Thursday, February 9, 2017

The Wonder of Words


.
I have a friend with a literary bent who once asserted that the use of profanity was merely the mark of limited vocabulary.  Over the years I have come to realize that she was right.  Mind you, I’m not saying that I have abandoned swearing altogether. It is not as if, when heading for the bathroom at 2 AM and smashing my overly-sensitive foot against the door jam, I shriek,  “Oh, most high creator of the universe, if you would, please consign this copulating architectural feature to Dante's nethermost circles! Such exquisite agony!" No,  like many of us, I still burst out with the more prosaic: "GD f-ing door! Damn, that hurts!" But that is an expletive, not a conscious linguistic choice - not many considered synapses firing there. 

On the other hand in everyday, and certainly in professional conversation and composition our vocabulary is an indication of our education, our credibility, and more than we realize, our nature and personality. So we should choose our words carefully, with specific intent. In my field we speak of linguistic accommodation - adjusting vocabulary, sentence structure, speech, vocal patterns, gestures, etc., to accommodate the expectations of others.  In truth, in the academy we often take the practice to rather absurd extremes, peppering our conversations with the latest jargon to make it perfectly clear that, yes, I have read Professor Fuzzywort's latest work on the bandersnatchian dynamics inherent in the evolving, but still underrepresented, jabberwocky.

The point is this: words are tools and the more tools we have in our toolbox the better we can express our, initially inarticulate, feelings to a variety of audiences. There are certainly enough tools out there.  The Oxford English Dictionary flirts with 180,000 entries while the Global Language Monitor asserts that English acquired word number 1 million back in 2009. One shudders to think of the academic cat fights fueled by those wildly varying numbers. But that is not where I'm heading. I am more interested in how we acquire and use whatever words we do have.

For example, let us consider poetry.  And here I must admit a bias.  I am well aware that poetry can easily be a language of rage, a voice of the powerless against the powerful. A call to battle against injustice, bigotry and hatred. And, often, it should be.  Consider Bob Dylan, a wandering, renegade, youthful, troubadour whose calls to conscience bounced back decades later bearing a Nobel Prize for Literature. Maya Angelou, Langston Hughes, and the Gutheries, Woody and Arlo - rough-edged poets to stir the blood and raise the banners of resistance.

But no longer for me. Once, perhaps. In years gone by - pre-Internet days - a colleague and I engaged in a contest of "columns of righteous indignation." The idea was to craft an essay of overt confrontation on issues of social consciousness, but to do so with sufficient grace to allow the editor of our local paper to actually publish it. My partner in aggressive sarcasm has, sadly, passed on, but even were he about to egg me on, I think I would pass.  As I wander into my 7th decade, the call to vindictive prose grows faint. It is simply not worth the inevitable anger, the stomach acid, the spikes in blood pressure, the restless nights wrestling with the Furies of "Damn! What I should of said was .  . "

Instead, in what I hope will be my first full decade of Distilled Harmony, I think I prefer to explore the role of an agent of calm.  That role carries unique demands if one seeks to create not only prose, but also poetry of calm. When it comes to poetry, I tie myself firmly to the first and  second tenets of Distilled Harmony - Foster Harmony and Enable Beauty.  And that effort demands emphasizing a vocabulary of the calm; a tall order in this age of cyber bullying, internet trolling, and policy debates conducted in angry bursts of 146 characters or so.

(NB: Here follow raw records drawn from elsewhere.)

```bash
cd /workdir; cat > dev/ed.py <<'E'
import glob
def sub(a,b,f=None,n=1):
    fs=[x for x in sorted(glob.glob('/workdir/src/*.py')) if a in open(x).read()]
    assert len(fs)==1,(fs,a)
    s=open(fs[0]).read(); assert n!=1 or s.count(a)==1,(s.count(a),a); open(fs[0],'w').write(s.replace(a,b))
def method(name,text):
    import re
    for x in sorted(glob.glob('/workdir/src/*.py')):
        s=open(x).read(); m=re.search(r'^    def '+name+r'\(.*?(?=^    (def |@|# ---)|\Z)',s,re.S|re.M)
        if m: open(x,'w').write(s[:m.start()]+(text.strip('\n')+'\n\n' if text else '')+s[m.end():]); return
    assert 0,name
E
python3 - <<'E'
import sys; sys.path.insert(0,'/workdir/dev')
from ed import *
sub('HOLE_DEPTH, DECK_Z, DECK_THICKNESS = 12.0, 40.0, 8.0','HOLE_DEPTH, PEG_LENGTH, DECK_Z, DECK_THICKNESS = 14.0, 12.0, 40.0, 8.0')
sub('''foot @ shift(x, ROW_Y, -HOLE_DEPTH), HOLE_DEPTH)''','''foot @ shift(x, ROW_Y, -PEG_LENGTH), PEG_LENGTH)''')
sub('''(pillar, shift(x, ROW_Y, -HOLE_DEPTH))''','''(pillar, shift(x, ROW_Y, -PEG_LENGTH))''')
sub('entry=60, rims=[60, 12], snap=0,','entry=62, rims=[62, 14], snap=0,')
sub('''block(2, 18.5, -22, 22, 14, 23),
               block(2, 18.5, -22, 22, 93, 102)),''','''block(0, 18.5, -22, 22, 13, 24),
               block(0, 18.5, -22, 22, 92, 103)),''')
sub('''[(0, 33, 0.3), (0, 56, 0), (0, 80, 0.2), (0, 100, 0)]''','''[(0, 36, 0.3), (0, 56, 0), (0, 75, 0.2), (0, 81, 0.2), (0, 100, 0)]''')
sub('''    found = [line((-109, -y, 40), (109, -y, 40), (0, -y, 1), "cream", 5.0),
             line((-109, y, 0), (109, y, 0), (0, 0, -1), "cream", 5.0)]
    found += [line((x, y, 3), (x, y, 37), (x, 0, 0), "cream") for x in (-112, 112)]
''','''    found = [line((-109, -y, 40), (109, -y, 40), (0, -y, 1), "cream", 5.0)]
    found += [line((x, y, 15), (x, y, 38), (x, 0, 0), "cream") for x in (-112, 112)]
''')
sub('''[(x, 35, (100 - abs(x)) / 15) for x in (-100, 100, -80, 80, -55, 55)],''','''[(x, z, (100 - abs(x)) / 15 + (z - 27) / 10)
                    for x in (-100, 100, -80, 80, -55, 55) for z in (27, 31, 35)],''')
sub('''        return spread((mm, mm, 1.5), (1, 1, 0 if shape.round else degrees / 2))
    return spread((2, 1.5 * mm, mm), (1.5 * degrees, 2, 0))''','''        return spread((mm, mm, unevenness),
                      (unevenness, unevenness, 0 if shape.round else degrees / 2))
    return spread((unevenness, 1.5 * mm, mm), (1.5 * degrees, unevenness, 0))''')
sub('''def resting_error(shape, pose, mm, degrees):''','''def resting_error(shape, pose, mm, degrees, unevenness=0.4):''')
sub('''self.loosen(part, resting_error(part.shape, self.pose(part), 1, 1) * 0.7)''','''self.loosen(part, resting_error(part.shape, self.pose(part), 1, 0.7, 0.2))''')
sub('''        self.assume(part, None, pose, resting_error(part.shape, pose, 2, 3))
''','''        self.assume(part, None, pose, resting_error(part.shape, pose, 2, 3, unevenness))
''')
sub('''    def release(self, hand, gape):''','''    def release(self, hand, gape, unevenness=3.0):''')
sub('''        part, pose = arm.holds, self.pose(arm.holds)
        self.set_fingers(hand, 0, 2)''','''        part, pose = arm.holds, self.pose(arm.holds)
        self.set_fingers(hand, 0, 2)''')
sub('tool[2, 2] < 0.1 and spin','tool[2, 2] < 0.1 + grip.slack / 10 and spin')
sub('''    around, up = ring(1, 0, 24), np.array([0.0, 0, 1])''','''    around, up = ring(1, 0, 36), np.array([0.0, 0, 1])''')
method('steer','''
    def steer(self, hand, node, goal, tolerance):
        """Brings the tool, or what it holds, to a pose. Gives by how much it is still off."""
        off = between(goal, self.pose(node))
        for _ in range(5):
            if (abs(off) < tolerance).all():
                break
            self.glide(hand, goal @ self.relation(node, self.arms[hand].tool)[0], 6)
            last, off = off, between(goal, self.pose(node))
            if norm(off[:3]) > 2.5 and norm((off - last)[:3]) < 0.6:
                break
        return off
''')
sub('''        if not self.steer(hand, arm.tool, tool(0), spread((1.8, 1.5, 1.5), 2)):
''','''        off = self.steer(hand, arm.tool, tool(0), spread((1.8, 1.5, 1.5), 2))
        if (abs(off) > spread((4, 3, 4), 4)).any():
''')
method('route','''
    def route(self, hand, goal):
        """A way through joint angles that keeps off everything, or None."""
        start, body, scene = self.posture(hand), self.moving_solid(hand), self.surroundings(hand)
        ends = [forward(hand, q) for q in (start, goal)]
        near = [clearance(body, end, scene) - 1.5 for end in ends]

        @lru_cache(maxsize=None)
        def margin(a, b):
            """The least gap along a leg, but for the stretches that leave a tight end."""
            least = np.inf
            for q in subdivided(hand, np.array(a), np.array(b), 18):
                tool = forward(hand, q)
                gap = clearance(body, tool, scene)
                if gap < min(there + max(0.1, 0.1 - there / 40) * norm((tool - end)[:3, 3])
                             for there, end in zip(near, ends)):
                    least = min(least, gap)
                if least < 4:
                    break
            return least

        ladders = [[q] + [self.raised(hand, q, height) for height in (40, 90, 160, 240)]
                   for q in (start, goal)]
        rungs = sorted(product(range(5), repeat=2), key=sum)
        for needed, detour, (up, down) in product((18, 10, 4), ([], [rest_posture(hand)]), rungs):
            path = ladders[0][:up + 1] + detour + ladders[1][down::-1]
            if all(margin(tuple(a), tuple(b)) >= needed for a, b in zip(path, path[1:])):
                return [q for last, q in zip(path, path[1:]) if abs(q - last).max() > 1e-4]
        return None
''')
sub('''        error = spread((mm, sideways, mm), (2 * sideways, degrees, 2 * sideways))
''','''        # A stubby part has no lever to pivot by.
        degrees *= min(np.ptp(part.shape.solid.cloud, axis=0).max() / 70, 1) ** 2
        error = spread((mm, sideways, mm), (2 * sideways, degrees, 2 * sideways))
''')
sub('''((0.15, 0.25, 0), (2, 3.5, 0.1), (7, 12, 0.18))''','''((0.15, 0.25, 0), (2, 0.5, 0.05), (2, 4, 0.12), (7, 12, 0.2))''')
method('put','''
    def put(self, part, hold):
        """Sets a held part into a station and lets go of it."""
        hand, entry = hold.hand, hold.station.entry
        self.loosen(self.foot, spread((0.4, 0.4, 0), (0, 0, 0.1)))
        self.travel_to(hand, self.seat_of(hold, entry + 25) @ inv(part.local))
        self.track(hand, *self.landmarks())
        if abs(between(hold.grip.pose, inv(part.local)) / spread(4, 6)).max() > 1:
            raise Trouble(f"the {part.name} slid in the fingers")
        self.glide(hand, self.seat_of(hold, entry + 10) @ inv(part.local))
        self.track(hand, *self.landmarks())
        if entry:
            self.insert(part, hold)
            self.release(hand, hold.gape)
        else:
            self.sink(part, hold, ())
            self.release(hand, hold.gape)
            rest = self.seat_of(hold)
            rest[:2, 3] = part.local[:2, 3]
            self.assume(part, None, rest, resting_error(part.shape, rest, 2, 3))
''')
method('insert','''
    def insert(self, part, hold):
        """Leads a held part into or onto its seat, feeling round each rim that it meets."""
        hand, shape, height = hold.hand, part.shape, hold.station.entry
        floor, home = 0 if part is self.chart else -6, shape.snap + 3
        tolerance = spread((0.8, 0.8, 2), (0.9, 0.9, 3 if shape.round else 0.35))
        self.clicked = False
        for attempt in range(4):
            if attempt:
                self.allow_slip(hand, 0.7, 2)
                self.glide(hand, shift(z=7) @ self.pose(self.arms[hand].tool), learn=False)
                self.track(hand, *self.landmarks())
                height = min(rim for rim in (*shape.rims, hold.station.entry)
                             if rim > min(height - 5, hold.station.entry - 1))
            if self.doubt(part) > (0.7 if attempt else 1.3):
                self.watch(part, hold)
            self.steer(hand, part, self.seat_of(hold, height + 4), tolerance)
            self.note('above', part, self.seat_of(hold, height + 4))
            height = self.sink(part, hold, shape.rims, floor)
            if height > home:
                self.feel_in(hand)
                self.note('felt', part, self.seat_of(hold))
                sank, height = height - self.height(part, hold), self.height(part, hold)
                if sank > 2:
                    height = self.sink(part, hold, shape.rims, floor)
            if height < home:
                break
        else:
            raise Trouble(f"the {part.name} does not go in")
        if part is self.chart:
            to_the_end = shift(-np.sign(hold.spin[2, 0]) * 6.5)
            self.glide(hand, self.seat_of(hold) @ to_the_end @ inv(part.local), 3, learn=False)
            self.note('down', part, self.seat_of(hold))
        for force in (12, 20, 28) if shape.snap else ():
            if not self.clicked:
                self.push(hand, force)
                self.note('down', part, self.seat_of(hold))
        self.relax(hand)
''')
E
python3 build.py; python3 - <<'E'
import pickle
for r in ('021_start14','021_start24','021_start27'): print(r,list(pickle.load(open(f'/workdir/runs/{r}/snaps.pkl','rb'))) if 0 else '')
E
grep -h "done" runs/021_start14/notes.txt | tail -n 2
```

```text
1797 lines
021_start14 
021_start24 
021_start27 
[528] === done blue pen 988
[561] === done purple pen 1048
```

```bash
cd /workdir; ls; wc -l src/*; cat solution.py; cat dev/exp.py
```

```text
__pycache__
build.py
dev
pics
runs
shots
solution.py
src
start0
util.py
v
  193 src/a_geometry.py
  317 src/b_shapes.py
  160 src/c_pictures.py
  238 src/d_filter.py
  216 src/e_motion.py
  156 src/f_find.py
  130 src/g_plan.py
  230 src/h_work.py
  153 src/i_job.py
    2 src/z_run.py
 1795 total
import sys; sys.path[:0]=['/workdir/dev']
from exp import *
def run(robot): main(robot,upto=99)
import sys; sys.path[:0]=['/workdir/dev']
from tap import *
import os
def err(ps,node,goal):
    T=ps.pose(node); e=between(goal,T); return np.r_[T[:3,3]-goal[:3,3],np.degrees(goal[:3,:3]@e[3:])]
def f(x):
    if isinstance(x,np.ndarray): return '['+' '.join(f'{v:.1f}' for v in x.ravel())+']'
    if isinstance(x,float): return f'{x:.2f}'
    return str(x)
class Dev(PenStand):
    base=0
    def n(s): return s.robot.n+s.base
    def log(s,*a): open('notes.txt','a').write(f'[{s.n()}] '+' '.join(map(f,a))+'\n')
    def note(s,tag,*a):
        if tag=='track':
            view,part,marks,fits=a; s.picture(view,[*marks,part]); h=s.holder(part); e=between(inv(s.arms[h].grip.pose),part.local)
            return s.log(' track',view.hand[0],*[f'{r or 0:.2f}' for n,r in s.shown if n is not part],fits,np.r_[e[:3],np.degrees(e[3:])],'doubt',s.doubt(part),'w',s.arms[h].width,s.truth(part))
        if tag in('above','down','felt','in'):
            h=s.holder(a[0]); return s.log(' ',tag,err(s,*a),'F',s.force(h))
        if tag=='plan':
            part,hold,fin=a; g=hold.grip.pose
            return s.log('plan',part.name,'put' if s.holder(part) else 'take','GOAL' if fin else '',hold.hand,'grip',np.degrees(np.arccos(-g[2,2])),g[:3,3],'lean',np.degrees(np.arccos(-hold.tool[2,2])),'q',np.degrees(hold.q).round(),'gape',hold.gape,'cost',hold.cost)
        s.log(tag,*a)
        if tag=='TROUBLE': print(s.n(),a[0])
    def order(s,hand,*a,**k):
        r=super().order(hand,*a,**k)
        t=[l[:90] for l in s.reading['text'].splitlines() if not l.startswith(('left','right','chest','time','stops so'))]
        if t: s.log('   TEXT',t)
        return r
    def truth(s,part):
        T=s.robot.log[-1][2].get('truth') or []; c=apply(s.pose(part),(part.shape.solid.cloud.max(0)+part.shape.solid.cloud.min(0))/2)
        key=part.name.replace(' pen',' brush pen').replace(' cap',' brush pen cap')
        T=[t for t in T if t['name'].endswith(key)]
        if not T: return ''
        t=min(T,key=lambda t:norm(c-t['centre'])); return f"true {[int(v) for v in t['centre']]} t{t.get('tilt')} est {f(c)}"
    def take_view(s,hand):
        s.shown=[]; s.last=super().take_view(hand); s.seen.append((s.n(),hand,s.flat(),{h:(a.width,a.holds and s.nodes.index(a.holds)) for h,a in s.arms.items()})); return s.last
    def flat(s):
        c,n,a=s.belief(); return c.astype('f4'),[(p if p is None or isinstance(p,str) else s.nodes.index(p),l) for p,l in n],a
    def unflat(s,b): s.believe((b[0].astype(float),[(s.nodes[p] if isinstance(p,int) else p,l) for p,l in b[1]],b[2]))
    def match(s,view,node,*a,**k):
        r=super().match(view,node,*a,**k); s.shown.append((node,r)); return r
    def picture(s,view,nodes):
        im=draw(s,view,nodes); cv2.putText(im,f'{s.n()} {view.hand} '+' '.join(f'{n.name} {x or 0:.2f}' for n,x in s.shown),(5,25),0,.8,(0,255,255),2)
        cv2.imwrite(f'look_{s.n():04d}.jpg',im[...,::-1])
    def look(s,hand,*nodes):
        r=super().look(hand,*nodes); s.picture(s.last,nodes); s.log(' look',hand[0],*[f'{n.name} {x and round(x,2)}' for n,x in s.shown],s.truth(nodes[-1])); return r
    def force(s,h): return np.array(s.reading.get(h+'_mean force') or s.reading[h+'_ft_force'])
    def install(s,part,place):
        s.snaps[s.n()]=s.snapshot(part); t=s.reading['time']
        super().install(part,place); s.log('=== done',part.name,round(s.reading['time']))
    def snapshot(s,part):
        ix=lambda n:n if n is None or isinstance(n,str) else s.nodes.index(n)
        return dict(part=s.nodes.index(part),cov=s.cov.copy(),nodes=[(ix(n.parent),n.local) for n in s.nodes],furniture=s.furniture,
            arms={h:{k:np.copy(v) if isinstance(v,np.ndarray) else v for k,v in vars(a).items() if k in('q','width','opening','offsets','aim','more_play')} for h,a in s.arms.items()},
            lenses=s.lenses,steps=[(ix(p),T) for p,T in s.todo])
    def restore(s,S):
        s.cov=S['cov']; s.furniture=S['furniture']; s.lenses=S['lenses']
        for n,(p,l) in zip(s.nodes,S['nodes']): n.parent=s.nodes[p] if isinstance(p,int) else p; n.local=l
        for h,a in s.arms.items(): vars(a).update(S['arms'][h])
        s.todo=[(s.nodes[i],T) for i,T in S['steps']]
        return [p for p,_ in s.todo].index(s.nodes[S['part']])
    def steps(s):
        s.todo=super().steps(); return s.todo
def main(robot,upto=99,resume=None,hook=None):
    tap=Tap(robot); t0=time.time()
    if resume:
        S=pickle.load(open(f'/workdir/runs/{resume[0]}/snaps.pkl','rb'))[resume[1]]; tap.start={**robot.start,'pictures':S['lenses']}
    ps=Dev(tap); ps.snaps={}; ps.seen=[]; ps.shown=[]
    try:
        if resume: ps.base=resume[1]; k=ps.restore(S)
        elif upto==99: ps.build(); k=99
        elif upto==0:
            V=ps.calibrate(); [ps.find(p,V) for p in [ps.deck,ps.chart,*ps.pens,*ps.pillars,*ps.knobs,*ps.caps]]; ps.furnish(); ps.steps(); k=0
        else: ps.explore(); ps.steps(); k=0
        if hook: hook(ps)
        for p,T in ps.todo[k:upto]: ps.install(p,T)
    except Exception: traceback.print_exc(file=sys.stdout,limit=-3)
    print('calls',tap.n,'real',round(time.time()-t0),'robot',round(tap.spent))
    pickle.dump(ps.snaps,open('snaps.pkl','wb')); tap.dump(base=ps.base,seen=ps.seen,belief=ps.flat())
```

Fortunately, the more gentle portions of my vocabulary hail from previous centuries.  It is mostly my mother's fault.  You see, in the basement of the modest home in which I was raised, stood a large green bookcase filled to overflowing with books. Books of all shapes and sizes, books that were already "golden oldies" in her childhood. Novels from the late 1800s, the early 1900's. Books written when grammar still held sway and when the rough edges of life were written gently. James Oliver Curwood, Gene Stratton-Porter, Harold Bell Wright, maybe a touch of Zane Gray. These were not, mind you, Dickens or Austin - though they did prepare me for later encounters with those more complex voices. Rather, they were in many ways the pulp fiction of their era. The plots utterly predictable, the stereotypes would curl your hair. But these were my earliest composition tutors; purists when it came to the rules brought to parsing prose.  Remember diagramming sentences?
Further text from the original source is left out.